The moment—it must have been only a moment—seemed to last a long time, and then he looked up at me, and smiled. I put my hand on the window, feeling as if it would just melt away and I could step through it, like Alice did through the looking glass. My heart was thumping like mad, and I seemed to have forgotten how to breathe.

I got a rude shock when a slovenly-looking girl with a broom appeared at the door. ‘We're closing, Miss.'

‘Oh, I don't want anything, I just… I've got something for this gentleman.' I don't know why I said that. It just popped into my head.

‘It's like I said, Miss, we're closing.' She was blocking the doorway, greasy, moon-faced, one hand on her hip. I could just see my airman through the crook of her arm. He'd bowed his head again and was tracing a pattern with one finger on the table-top. He didn't seem to be noticing either of us.
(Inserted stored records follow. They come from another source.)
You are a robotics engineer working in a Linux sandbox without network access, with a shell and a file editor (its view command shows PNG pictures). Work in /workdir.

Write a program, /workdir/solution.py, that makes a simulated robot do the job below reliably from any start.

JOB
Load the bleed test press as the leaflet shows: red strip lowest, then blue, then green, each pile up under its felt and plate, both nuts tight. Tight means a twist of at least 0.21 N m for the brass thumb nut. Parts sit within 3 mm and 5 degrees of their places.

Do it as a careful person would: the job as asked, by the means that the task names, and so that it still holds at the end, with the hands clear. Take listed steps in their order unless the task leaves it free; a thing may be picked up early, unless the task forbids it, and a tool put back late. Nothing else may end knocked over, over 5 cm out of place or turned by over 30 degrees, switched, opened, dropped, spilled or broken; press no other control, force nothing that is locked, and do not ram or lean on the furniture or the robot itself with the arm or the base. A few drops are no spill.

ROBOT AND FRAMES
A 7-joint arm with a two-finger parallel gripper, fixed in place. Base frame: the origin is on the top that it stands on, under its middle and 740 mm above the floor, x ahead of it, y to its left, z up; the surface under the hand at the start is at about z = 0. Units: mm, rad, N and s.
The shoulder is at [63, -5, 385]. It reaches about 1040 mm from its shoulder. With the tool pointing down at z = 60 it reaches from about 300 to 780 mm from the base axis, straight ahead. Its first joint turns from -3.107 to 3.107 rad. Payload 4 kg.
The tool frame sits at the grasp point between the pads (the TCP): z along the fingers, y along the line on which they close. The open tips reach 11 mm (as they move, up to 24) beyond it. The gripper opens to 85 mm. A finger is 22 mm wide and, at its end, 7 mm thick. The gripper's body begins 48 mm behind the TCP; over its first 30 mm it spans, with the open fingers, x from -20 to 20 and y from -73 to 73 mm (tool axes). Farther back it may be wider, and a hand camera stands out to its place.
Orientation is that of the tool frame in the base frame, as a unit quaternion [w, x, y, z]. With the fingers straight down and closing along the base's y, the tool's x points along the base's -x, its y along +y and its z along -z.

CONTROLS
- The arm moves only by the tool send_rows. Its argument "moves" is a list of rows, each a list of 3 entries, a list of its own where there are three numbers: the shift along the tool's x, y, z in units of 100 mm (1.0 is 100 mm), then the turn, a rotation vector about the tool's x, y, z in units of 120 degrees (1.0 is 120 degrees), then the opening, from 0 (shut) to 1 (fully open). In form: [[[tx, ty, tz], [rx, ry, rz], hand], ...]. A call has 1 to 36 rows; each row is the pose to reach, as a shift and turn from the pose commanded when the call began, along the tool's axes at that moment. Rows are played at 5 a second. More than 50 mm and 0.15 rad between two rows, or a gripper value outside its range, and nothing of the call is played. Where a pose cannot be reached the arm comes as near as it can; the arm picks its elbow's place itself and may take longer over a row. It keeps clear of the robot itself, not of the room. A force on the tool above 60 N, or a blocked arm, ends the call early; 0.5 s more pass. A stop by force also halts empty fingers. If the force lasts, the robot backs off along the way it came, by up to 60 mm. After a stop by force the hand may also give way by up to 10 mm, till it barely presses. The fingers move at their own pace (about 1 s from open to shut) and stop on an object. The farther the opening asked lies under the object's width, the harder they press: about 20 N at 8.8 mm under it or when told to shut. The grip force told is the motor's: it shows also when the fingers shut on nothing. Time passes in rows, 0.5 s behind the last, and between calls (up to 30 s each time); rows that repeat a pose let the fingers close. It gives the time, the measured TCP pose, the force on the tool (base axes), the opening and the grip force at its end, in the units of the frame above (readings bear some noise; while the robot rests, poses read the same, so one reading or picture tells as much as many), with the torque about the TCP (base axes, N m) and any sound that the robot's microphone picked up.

‘Please,' I said, ‘just for a moment. It's important. I won't trouble you.'

‘Oh, please yourself.' She stood aside, grudgingly, giving me just enough space to squeeze past.

A warden poked his head round the door, and when he took his helmet off, I recognised the man who'd helped me up and taken me to the shelter. He must have remembered me, too, because he said, ‘Good evening, miss. Nice to see you again. Just doing my rounds for the blackouts.'

The girl grunted. ‘I was just about to do them when
she
came in.'

‘Glad to hear it,' said the warden. He turned back to me. ‘You keeping well, miss?'

‘Fine, thank you.'

‘Jolly good. Well, I shan't keep you.' He looked past me, towards my airman, who was still sitting at the table, and smiled. ‘I can see you'll be well looked after, so I'll bid you goodnight.' He turned and left, and I could hear the wretched girl huffing and clattering behind me as I made my way across the room to the table. My airman hadn't looked up, and I suddenly felt very awkward indeed, because I hadn't thought what I might say to him—hadn't thought of talking at all, just imagined the two of us together, somehow. Words hadn't seemed important. I decided not to try to speak, but simply unclenched my fingers and put the brooch down, very gently, on the table. After a second, his head jerked up and he stared at me, blank and shocked at the same time, as if I'd just woken him from a dream.

‘Hello.'

He frowned at me. ‘Hello.'

‘I thought perhaps…the brooch. I thought you might want it back. My name's Lucy.' My voice didn't sound like mine at all. He didn't speak, just looked at me. ‘I thought you might not like to be without it.'

‘Oh… I don't mind. I gave it to you, didn't I?'

‘Yes, but…' His face was even more handsome than I remembered it. I knew I was staring at him, but I couldn't help it. ‘When I looked through the window…I knew it was you.' I was aware of the girl watching us. She'd put up all the blackouts and was leaning against the wall, arms folded.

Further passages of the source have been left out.